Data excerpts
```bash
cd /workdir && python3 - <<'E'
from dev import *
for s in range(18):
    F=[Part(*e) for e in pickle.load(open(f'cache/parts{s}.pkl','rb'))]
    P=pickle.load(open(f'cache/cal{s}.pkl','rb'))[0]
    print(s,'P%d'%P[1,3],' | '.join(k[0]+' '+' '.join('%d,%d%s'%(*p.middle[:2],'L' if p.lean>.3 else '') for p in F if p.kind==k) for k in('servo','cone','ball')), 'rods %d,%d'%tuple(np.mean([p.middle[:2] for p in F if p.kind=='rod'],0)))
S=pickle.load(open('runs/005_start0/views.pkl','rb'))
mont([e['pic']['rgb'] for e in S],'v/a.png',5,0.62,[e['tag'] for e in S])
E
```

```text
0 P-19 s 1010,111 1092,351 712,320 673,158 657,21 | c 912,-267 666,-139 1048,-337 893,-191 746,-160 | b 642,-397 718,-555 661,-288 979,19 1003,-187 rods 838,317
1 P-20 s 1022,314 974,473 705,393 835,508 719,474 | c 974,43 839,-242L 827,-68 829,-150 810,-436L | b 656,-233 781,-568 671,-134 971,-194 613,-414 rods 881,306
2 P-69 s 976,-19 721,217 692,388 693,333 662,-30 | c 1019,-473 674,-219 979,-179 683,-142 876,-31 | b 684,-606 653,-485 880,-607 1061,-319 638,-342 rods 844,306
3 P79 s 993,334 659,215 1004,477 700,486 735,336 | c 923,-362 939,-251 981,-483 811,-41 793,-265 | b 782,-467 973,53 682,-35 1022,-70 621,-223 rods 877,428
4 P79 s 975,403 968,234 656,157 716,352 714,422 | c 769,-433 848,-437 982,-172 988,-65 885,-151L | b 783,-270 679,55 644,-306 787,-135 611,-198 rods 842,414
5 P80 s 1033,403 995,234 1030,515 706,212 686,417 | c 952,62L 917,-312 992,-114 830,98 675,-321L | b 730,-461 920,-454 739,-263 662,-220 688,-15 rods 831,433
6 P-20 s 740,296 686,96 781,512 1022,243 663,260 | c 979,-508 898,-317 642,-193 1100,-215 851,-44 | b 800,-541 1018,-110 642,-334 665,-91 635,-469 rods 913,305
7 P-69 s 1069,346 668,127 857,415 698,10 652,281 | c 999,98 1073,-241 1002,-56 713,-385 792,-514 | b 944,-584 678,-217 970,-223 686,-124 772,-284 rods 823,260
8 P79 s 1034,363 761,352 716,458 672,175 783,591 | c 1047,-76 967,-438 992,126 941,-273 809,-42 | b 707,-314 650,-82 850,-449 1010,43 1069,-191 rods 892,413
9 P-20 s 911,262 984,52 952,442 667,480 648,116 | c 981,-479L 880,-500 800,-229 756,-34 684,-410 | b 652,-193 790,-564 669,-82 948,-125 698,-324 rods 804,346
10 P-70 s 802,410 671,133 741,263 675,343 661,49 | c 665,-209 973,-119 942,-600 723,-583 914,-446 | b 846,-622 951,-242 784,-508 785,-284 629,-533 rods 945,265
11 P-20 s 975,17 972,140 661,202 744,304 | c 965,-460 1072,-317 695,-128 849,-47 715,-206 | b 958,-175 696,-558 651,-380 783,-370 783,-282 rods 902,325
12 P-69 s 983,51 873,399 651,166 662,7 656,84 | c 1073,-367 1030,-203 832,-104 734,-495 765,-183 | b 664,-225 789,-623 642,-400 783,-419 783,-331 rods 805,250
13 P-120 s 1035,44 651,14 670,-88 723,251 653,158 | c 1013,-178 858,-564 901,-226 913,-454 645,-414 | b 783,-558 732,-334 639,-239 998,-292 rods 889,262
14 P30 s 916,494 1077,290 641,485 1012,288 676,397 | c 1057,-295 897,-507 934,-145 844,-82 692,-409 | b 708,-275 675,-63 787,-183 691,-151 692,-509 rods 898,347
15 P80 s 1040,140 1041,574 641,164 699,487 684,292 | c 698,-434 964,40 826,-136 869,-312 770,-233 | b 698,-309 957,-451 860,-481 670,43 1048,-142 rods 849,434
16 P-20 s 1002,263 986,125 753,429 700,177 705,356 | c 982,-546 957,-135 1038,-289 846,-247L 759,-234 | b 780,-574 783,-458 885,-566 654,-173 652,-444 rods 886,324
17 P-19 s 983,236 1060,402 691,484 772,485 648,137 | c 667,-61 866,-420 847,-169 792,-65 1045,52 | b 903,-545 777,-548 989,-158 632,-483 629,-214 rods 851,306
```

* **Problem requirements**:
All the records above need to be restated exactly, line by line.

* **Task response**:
```bash
cd /workdir && python3 - <<'E'
from dev import *
for s in range(18):
    F=[Part(*e) for e in pickle.load(open(f'cache/parts{s}.pkl','rb'))]
    P=pickle.load(open(f'cache/cal{s}.pkl','rb'))[0]
    print(s,'P%d'%P[1,3],' | '.join(k[0]+' '+' '.join('%d,%d%s'%(*p.middle[:2],'L' if p.lean>.3 else '') for p in F if p.kind==k) for k in('servo','cone','ball')), 'rods %d,%d'%tuple(np.mean([p.middle[:2] for p in F if p.kind=='rod'],0)))
S=pickle.load(open('runs/005_start0/views.pkl','rb'))
mont([e['pic']['rgb'] for e in S],'v/a.png',5,0.62,[e['tag'] for e in S])
E
```

```text
0 P-19 s 1010,111 1092,351 712,320 673,158 657,21 | c 912,-267 666,-139 1048,-337 893,-191 746,-160 | b 642,-397 718,-555 661,-288 979,19 1003,-187 rods 838,317
1 P-20 s 1022,314 974,473 705,393 835,508 719,474 | c 974,43 839,-242L 827,-68 829,-150 810,-436L | b 656,-233 781,-568 671,-134 971,-194 613,-414 rods 881,306
2 P-69 s 976,-19 721,217 692,388 693,333 662,-30 | c 1019,-473 674,-219 979,-179 683,-142 876,-31 | b 684,-606 653,-485 880,-607 1061,-319 638,-342 rods 844,306
3 P79 s 993,334 659,215 1004,477 700,486 735,336 | c 923,-362 939,-251 981,-483 811,-41 793,-265 | b 782,-467 973,53 682,-35 1022,-70 621,-223 rods 877,428
4 P79 s 975,403 968,234 656,157 716,352 714,422 | c 769,-433 848,-437 982,-172 988,-65 885,-151L | b 783,-270 679,55 644,-306 787,-135 611,-198 rods 842,414
5 P80 s 1033,403 995,234 1030,515 706,212 686,417 | c 952,62L 917,-312 992,-114 830,98 675,-321L | b 730,-461 920,-454 739,-263 662,-220 688,-15 rods 831,433
6 P-20 s 740,296 686,96 781,512 1022,243 663,260 | c 979,-508 898,-317 642,-193 1100,-215 851,-44 | b 800,-541 1018,-110 642,-334 665,-91 635,-469 rods 913,305
7 P-69 s 1069,346 668,127 857,415 698,10 652,281 | c 999,98 1073,-241 1002,-56 713,-385 792,-514 | b 944,-584 678,-217 970,-223 686,-124 772,-284 rods 823,260
8 P79 s 1034,363 761,352 716,458 672,175 783,591 | c 1047,-76 967,-438 992,126 941,-273 809,-42 | b 707,-314 650,-82 850,-449 1010,43 1069,-191 rods 892,413
9 P-20 s 911,262 984,52 952,442 667,480 648,116 | c 981,-479L 880,-500 800,-229 756,-34 684,-410 | b 652,-193 790,-564 669,-82 948,-125 698,-324 rods 804,346
10 P-70 s 802,410 671,133 741,263 675,343 661,49 | c 665,-209 973,-119 942,-600 723,-583 914,-446 | b 846,-622 951,-242 784,-508 785,-284 629,-533 rods 945,265
11 P-20 s 975,17 972,140 661,202 744,304 | c 965,-460 1072,-317 695,-128 849,-47 715,-206 | b 958,-175 696,-558 651,-380 783,-370 783,-282 rods 902,325
12 P-69 s 983,51 873,399 651,166 662,7 656,84 | c 1073,-367 1030,-203 832,-104 734,-495 765,-183 | b 664,-225 789,-623 642,-400 783,-419 783,-331 rods 805,250
13 P-120 s 1035,44 651,14 670,-88 723,251 653,158 | c 1013,-178 858,-564 901,-226 913,-454 645,-414 | b 783,-558 732,-334 639,-239 998,-292 rods 889,262
14 P30 s 916,494 1077,290 641,485 1012,288 676,397 | c 1057,-295 897,-507 934,-145 844,-82 692,-409 | b 708,-275 675,-63 787,-183 691,-151 692,-509 rods 898,347
15 P80 s 1040,140 1041,574 641,164 699,487 684,292 | c 698,-434 964,40 826,-136 869,-312 770,-233 | b 698,-309 957,-451 860,-481 670,43 1048,-142 rods 849,434
16 P-20 s 1002,263 986,125 753,429 700,177 705,356 | c 982,-546 957,-135 1038,-289 846,-247L 759,-234 | b 780,-574 783,-458 885,-566 654,-173 652,-444 rods 886,324
17 P-19 s 983,236 1060,402 691,484 772,485 648,137 | c 667,-61 866,-420 847,-169 792,-65 1045,52 | b 903,-545 777,-548 989,-158 632,-483 629,-214 rods 851,306
```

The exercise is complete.